Üç yıl önce Hakan’ı Türk karasularından uğurlarken, onun sadece denizle ve menzillerle değil, yalnızlıkla da nasıl başedeceğini düşünmüştüm. Seddülbahir Köyü’nden Bülent Kaptan’ın teknesiyle çıkmış, Hakan’ın Mardek’iyle Şehitler Abidesi’nin hemen güneyinde Kerevzidere açıklarında buluşmuştuk. Hakan bir kaç gündür ilk defa uygun bir rüzgar yakalamıştı ve büyük bir konsantrasyon ve sessizlik içinde yelken basıyordu. İnsan böyle durumlarda ne diyebilir ki? “Bir şeye ihtiyacın var mı? Hayır, her şey tamam. Yolun ve şansın açık olsun. Herkese sevgiler.” Ellerimiz, kollarımız havaya kalktı. Hakan’ı bu kutsal toprak ve denizden bilinmeze yolcu ettik. Ufukta beyaz bir nokta oldu. O küçük nokta geçen hafta Antalya’da büyüdü. Hakan sağ salim ve üstelik aşık olduğu kadınla geri geldi Türkiye’ye. Yediği, içtiği, gördüğü, çektiği ve başardığı şeyler çok önemli tabii ama; ben onu ülkede son gören insan olmadığım için mutluyum. Hakan’ın göze aldığı riskler çok büyüktü. Bakmayın siz onun aldırmazlığına; ölümle dalga geçmek ciddiyet gerektirir. (Gürsel Göncü)

40 bin deniz mili kat etti 2 bin saat motor kullandı

Karayip Adaları’na gittiğimde, klasik dünya turu hoşuma gitmedi.

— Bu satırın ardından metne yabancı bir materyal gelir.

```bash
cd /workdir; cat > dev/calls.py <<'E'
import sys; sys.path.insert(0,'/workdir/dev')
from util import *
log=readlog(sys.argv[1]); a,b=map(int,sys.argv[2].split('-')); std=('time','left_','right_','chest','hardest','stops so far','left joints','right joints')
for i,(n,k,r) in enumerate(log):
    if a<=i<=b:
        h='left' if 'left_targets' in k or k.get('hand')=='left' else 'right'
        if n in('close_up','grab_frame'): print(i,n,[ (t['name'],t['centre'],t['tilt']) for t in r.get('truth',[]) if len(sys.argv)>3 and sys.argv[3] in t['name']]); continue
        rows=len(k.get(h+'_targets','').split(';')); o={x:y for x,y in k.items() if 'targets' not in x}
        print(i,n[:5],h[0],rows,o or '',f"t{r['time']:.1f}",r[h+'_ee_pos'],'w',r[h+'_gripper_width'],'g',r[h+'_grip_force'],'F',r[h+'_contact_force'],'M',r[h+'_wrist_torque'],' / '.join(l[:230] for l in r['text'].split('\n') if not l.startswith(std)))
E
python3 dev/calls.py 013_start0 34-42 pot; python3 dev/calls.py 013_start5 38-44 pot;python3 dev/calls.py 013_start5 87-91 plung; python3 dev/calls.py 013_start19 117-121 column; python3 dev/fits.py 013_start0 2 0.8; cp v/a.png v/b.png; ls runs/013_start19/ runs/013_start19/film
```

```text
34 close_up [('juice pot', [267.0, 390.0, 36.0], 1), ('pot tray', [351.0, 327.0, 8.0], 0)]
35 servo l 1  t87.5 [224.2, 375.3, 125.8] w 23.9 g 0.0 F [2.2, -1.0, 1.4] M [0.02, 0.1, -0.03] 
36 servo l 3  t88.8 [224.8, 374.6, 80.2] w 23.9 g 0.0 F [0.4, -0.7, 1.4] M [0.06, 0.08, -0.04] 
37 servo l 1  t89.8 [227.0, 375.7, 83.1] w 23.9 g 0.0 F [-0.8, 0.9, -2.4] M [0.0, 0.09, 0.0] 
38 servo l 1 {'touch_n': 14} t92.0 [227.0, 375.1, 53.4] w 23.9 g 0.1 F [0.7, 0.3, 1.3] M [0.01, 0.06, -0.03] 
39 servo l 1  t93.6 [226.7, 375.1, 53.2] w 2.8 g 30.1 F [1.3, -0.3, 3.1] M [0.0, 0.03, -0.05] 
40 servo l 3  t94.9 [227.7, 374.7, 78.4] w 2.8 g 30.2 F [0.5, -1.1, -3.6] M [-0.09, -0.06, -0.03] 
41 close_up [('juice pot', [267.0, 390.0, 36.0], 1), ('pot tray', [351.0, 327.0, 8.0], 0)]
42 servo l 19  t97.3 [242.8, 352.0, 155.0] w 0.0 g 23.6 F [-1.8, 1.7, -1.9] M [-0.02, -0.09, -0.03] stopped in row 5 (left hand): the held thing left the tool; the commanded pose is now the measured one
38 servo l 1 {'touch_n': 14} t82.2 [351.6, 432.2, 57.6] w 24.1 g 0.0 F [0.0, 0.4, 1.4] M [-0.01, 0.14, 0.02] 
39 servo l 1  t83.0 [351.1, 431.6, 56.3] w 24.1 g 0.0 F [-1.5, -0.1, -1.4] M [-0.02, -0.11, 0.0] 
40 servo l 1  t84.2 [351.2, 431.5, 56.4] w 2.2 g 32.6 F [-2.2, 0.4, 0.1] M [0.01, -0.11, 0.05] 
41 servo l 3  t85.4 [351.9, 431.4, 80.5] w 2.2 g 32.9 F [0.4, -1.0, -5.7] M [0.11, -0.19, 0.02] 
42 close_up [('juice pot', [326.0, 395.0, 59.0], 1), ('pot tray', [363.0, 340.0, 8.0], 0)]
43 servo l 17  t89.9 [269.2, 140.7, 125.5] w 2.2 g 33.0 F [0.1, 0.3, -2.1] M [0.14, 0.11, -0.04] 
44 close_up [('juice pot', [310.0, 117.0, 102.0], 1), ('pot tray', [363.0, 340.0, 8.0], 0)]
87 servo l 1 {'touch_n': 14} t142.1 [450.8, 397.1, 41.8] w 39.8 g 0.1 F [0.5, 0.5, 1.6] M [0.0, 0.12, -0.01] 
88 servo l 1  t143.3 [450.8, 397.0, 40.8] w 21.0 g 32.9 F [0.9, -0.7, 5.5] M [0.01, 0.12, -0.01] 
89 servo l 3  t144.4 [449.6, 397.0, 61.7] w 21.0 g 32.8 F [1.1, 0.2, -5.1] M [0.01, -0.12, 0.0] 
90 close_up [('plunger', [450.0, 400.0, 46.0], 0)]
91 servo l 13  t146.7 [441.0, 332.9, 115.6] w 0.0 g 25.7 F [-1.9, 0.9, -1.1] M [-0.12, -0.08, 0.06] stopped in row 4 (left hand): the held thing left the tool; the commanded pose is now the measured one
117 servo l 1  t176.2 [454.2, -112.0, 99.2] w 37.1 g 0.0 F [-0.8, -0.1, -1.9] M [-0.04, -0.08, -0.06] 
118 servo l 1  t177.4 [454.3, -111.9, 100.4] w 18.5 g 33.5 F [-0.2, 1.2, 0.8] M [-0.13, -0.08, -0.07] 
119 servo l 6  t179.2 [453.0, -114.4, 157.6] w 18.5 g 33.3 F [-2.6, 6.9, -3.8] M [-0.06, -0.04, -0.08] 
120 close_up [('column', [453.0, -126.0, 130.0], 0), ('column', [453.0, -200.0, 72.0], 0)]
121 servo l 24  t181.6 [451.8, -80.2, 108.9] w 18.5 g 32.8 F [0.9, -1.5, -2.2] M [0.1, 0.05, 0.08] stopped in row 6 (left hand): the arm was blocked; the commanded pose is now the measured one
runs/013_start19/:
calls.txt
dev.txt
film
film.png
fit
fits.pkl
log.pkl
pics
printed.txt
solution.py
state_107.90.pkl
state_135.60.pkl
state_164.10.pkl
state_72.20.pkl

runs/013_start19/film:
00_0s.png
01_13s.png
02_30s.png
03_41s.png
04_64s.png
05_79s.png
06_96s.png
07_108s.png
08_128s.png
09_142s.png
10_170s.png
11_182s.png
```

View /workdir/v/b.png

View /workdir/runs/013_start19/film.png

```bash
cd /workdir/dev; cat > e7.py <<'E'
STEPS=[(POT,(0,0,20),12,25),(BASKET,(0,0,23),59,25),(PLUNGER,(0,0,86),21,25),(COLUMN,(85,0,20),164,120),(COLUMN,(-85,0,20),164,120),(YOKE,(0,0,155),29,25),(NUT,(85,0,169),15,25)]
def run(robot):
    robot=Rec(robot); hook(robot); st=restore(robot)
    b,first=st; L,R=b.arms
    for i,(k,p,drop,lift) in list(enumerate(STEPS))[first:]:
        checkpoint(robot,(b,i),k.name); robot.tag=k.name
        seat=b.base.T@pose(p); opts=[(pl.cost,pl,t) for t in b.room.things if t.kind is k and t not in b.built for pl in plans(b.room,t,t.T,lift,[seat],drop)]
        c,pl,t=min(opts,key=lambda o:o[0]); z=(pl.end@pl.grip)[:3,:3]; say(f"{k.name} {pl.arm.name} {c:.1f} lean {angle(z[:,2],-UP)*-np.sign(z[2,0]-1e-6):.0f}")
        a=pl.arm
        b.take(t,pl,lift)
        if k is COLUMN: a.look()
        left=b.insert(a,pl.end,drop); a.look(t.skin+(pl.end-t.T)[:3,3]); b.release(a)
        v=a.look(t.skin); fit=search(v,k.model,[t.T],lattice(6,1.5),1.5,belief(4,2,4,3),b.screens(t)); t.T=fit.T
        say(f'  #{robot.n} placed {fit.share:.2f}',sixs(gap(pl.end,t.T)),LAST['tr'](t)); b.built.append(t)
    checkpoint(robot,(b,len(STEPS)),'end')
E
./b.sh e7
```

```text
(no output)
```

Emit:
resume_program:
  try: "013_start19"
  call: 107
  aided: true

Turist gibiydim. Oysa amacım keşfetmekti. Bu yüzden “Yelkencilerin Everesti“ olarak anılan Güney Amerika’nın en güney ucundaki Horn Burnu’na inmeye karar verdim. 40 bin deniz mili kat ettim. Yani 70 bin km. Motor kullandığım süre ise 2 bin saat.

33 gün boyunca kara görmeden yol aldı

Büyük Okyanus’ta Şili’nin Robinson Crusoe Adası’ndan yola çıktım. 33 gün hiç kara görmeden yol alarak Fransız Polinezyazı Gambier takımadalarına vardım. Yaklaşık 3 bin 500 millik bu yol, karaya uğramadan yaptığım en büyük seyirdi. Teknedeki taze gıdanın ve içme suyunun azalması, aniden kesilen rüzgâr beni zorladı.

Küçük teknesiyle ayda 1000 dolar harcadı

Ayda 500 dolar harcayarak da 10 bin dolar harcayarak da böyle bir seyahat yapabilirsiniz. Benim bütçem ayda 1000 dolar civarındaydı ama fotoğraf çekiyordum ve araç kiralamam gerekliydi. Çok fazla dışarıda yemek yememiz gerekti. Küçük olduğu için teknede yemek yiyemiyorduk.Tekne biraz daha büyük olursa, bir çift ayda ortalama 750 dolara yaşayabilir.

Seyahat boyunca 20 balık tuttu, yüzlerce film izledi

Denizcilerin temel besini balıktır ama bizim temel besinimiz sebze ve meyve oldu. Fazla et ve balık yemedik. Bütün dünya turu boyunca en fazla 20 balık tutmuşuzdur. Çünkü çok büyük balıklar geliyor. Tekne ise çok küçük. Bu arada yüzlerce film izledik ve kitap okuduk. Denizciler arasında inanılmaz bir CD alışverişi oluyor.